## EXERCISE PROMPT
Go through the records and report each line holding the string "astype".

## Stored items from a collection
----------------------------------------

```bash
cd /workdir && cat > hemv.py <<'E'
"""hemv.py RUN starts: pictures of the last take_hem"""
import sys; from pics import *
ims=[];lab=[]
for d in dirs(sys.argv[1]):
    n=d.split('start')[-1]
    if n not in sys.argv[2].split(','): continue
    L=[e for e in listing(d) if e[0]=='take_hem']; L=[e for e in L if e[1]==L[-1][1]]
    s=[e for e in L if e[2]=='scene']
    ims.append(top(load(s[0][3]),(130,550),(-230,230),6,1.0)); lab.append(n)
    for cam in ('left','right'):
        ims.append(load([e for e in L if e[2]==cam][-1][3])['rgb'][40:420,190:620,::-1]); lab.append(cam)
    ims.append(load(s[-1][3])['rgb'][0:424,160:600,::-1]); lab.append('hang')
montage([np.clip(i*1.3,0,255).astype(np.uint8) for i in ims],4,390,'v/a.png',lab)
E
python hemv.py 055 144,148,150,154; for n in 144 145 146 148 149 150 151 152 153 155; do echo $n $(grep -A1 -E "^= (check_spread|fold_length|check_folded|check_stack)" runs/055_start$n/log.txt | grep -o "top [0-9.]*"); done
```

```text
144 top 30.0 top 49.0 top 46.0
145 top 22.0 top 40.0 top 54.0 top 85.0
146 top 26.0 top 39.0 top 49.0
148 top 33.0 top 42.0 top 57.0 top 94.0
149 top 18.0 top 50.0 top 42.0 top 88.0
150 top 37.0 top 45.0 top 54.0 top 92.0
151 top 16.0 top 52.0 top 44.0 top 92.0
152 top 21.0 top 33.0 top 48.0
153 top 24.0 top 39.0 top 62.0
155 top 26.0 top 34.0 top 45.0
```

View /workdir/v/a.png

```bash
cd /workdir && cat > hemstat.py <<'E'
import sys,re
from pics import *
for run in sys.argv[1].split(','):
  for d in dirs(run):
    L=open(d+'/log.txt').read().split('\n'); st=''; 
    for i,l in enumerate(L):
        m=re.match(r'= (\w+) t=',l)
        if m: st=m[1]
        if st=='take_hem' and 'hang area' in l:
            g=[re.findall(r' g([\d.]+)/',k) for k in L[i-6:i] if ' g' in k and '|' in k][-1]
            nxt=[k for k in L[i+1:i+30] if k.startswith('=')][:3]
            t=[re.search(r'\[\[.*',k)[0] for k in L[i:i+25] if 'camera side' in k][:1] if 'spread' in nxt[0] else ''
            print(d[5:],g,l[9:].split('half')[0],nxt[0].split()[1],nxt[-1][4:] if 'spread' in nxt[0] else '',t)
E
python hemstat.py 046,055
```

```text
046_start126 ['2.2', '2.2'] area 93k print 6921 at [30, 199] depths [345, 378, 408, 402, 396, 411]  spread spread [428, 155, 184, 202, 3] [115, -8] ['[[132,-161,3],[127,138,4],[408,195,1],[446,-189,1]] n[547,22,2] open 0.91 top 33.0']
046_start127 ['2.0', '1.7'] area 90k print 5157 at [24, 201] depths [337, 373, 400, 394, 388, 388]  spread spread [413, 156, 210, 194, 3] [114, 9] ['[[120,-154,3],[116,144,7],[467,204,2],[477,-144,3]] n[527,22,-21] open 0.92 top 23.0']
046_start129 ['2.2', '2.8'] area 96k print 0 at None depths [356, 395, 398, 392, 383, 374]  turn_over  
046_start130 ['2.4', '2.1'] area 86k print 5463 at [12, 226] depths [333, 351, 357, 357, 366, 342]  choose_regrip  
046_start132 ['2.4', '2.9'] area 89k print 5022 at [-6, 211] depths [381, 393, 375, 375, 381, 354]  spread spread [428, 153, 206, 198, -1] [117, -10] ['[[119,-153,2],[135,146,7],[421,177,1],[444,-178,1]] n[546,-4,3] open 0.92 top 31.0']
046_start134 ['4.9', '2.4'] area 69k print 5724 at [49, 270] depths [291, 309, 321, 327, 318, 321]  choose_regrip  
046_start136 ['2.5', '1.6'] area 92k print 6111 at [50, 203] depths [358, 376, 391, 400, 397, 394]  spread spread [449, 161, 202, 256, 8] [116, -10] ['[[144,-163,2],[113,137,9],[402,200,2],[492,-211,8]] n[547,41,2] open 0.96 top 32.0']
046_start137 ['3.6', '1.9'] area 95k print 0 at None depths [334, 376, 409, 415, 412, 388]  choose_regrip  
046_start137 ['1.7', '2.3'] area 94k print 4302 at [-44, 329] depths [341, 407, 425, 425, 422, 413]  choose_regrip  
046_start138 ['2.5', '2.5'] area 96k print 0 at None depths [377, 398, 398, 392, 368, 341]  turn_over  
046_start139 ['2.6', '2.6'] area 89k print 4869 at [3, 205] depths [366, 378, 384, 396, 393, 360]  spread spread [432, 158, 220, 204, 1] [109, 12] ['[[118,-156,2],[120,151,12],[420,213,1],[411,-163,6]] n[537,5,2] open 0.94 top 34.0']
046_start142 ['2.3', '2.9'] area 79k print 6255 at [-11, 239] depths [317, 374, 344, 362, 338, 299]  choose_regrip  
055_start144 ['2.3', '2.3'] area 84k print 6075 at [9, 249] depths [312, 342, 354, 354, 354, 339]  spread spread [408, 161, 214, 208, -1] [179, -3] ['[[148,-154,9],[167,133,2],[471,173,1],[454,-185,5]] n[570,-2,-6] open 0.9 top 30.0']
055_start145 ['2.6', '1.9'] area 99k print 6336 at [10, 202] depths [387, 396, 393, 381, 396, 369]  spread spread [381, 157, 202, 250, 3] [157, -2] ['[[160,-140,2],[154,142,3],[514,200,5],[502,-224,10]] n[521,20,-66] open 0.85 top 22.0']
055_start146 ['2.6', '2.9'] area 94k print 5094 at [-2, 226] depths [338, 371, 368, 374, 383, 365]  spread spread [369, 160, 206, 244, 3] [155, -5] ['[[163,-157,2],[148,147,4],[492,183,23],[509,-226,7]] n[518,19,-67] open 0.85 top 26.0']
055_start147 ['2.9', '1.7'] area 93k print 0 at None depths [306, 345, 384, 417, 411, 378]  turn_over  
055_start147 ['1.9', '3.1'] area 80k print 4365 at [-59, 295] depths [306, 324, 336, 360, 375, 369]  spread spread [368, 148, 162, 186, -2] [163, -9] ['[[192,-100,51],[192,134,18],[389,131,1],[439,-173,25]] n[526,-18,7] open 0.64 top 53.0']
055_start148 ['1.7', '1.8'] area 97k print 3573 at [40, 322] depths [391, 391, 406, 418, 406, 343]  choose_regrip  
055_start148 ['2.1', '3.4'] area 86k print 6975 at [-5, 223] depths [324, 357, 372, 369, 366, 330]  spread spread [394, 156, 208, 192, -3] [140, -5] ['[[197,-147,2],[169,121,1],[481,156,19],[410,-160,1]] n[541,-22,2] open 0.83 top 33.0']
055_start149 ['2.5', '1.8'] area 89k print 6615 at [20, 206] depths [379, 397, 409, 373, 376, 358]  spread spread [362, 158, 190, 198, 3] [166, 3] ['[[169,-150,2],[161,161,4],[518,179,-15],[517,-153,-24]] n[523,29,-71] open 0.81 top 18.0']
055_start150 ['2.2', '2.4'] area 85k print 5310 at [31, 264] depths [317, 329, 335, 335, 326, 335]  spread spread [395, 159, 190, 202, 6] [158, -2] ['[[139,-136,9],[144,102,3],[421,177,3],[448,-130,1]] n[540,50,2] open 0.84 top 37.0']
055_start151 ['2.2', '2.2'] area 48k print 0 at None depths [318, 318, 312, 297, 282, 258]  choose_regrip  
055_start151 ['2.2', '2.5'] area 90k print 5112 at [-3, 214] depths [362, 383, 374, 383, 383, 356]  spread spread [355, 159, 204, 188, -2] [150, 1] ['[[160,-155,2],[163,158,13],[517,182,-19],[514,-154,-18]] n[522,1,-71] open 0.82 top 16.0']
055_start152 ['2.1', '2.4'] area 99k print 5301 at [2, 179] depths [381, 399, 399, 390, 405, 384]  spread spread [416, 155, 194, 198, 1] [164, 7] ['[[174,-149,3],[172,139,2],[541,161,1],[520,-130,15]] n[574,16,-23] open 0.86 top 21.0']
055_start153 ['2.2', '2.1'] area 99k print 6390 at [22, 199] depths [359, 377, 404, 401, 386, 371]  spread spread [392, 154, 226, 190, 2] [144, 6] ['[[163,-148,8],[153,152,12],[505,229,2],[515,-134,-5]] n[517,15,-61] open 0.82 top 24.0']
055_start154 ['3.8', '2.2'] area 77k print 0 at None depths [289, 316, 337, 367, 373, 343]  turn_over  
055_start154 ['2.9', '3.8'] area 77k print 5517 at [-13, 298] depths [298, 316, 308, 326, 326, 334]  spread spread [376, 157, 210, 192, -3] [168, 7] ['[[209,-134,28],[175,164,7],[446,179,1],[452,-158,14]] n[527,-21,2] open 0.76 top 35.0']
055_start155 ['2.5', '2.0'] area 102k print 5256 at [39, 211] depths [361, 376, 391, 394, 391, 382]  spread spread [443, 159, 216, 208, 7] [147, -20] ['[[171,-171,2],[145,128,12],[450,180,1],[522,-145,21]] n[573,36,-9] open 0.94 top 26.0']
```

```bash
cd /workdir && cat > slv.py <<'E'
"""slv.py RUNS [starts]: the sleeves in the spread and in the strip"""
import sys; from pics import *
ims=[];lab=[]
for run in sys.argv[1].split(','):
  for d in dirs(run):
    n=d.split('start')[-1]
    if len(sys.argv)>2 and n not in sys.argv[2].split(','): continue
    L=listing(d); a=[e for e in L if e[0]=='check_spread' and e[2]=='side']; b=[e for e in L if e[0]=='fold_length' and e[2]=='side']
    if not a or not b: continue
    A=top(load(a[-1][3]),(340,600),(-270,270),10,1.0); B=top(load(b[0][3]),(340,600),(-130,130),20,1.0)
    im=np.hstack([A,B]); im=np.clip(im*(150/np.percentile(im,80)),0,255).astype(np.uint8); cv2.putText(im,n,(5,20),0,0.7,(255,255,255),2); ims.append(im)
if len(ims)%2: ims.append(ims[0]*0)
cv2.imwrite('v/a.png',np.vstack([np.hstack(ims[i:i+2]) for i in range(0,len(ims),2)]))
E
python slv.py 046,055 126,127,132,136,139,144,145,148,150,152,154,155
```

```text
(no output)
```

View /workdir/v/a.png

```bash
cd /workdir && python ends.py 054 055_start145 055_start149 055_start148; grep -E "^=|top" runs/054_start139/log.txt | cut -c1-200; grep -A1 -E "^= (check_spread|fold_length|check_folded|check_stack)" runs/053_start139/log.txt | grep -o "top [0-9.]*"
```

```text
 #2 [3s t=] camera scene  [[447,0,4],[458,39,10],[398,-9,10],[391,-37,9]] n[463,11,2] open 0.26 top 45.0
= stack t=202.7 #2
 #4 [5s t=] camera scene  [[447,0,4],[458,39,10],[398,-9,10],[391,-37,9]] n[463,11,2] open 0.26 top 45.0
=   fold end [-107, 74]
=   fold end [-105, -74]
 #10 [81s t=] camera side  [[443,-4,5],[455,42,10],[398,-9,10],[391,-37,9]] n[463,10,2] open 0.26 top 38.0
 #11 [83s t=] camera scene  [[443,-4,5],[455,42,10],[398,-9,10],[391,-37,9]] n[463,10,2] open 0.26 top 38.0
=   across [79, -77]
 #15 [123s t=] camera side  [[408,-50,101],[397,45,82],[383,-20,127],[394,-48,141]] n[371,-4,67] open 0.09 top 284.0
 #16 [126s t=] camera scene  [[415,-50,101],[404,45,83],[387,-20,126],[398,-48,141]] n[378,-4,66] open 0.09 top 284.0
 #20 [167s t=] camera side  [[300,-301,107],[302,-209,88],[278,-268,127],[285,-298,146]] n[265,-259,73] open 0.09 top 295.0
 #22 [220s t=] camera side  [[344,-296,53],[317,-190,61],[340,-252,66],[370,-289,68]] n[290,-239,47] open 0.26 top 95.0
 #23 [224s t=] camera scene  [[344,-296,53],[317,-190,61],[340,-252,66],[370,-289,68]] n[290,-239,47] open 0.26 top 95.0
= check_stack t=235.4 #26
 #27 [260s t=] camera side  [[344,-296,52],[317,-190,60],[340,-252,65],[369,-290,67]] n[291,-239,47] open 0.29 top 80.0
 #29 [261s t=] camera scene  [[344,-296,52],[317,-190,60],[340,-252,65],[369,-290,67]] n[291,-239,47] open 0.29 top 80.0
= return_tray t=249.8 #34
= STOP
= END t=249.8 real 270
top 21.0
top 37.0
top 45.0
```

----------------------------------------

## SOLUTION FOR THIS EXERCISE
montage([np.clip(i*1.3,0,255).astype(np.uint8) for i in ims],4,390,'v/a.png',lab)
    im=np.hstack([A,B]); im=np.clip(im*(150/np.percentile(im,80)),0,255).astype(np.uint8); cv2.putText(im,n,(5,20),0,0.7,(255,255,255),2); ims.append(im)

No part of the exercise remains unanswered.